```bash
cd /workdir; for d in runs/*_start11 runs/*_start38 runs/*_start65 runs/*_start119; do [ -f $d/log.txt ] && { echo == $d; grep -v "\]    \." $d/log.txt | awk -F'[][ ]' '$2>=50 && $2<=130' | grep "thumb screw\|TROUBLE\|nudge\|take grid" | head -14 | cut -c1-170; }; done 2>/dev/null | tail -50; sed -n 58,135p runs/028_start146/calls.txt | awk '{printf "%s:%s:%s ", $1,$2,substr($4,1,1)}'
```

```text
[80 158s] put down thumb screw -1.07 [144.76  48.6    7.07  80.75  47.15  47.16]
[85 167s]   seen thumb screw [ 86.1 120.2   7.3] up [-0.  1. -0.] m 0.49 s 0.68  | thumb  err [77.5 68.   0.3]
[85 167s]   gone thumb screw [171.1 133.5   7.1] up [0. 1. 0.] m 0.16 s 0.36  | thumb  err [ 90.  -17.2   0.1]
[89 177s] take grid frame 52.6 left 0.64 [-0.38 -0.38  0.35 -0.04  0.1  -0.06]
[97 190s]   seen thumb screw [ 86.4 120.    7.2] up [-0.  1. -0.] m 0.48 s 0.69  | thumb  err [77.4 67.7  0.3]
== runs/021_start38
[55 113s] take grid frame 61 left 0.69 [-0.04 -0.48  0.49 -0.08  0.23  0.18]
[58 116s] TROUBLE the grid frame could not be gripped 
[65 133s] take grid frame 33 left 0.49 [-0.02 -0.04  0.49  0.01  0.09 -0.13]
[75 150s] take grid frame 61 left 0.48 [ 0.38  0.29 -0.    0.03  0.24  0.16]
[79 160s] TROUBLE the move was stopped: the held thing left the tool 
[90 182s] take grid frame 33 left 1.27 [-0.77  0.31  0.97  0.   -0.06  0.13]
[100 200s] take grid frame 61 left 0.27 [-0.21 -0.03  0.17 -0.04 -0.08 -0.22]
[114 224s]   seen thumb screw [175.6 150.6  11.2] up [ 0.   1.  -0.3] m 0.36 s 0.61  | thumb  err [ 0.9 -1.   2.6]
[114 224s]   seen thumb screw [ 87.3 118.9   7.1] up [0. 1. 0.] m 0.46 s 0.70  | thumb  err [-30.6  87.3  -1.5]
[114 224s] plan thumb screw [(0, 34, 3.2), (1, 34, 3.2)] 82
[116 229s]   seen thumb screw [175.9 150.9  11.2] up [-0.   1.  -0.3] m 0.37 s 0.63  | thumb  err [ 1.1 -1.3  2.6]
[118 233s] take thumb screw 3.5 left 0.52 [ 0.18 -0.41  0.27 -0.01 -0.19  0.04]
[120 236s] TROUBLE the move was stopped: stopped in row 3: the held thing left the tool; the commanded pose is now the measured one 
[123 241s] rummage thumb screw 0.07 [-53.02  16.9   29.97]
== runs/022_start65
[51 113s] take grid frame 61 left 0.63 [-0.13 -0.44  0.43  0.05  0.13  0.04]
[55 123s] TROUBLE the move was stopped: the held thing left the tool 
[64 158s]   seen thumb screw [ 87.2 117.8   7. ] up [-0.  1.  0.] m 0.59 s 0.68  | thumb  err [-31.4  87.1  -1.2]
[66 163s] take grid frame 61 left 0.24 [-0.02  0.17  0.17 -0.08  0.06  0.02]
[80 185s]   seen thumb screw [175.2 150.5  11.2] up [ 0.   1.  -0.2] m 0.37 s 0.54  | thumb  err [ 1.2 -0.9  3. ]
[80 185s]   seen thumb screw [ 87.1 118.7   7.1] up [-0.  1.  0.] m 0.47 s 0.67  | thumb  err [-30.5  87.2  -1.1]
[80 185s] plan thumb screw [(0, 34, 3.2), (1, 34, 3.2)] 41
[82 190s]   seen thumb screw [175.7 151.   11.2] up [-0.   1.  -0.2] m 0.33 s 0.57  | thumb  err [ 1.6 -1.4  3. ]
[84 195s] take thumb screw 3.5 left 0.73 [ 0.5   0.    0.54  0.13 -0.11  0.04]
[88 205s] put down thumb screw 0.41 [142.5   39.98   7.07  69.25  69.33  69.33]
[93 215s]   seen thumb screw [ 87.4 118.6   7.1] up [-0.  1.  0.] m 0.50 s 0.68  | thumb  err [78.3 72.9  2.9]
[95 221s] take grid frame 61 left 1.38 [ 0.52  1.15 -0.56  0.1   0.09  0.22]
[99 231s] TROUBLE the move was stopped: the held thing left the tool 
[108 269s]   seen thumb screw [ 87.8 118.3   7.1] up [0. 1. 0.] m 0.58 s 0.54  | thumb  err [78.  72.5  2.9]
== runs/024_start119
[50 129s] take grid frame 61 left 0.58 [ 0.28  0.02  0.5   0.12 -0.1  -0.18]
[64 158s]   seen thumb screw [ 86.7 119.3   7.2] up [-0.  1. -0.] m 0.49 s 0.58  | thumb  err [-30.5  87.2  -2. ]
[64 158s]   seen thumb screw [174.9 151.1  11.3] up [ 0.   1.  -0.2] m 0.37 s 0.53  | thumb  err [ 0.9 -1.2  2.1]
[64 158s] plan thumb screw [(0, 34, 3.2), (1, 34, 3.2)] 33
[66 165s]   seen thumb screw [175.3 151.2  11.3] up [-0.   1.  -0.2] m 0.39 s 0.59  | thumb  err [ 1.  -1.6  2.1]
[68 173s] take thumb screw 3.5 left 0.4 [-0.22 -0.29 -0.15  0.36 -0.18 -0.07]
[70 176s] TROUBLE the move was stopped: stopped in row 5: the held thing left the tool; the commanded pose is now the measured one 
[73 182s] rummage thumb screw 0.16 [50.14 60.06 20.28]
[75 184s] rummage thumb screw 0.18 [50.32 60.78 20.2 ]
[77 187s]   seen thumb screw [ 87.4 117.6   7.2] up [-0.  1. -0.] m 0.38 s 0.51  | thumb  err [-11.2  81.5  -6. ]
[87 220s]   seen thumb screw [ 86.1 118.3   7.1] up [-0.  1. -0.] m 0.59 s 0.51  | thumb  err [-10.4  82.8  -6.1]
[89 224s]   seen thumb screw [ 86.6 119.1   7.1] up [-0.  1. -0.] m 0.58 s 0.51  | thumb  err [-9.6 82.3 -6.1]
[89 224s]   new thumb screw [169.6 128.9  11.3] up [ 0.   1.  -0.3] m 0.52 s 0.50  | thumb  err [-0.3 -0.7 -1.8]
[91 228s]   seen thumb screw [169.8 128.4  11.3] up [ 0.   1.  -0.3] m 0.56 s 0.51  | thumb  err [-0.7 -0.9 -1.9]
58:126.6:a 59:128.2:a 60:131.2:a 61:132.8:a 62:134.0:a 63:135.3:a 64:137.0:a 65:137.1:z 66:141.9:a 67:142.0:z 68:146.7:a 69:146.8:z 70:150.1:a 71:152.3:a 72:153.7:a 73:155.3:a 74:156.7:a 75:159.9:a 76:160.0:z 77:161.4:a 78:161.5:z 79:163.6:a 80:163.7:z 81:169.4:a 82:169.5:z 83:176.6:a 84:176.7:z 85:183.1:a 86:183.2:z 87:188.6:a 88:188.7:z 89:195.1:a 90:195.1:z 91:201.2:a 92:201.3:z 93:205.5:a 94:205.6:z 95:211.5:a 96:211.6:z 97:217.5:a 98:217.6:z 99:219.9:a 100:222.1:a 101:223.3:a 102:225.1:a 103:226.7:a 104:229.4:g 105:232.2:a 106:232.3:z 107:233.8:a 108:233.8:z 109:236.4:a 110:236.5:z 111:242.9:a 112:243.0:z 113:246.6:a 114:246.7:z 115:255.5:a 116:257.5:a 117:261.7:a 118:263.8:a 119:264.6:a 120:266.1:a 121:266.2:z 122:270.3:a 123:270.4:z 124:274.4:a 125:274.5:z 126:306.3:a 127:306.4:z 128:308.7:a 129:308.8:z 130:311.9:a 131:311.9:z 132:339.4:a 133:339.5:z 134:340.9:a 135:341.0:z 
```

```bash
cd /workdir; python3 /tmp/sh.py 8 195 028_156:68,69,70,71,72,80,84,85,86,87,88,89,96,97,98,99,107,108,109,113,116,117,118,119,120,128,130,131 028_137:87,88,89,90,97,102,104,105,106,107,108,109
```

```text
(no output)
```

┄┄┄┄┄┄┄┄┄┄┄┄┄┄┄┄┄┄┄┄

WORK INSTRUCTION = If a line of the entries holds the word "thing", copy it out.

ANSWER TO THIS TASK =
[79 160s] TROUBLE the move was stopped: the held thing left the tool 
[120 236s] TROUBLE the move was stopped: stopped in row 3: the held thing left the tool; the commanded pose is now the measured one 
[55 123s] TROUBLE the move was stopped: the held thing left the tool 
[99 231s] TROUBLE the move was stopped: the held thing left the tool 
[70 176s] TROUBLE the move was stopped: stopped in row 5: the held thing left the tool; the commanded pose is now the measured one 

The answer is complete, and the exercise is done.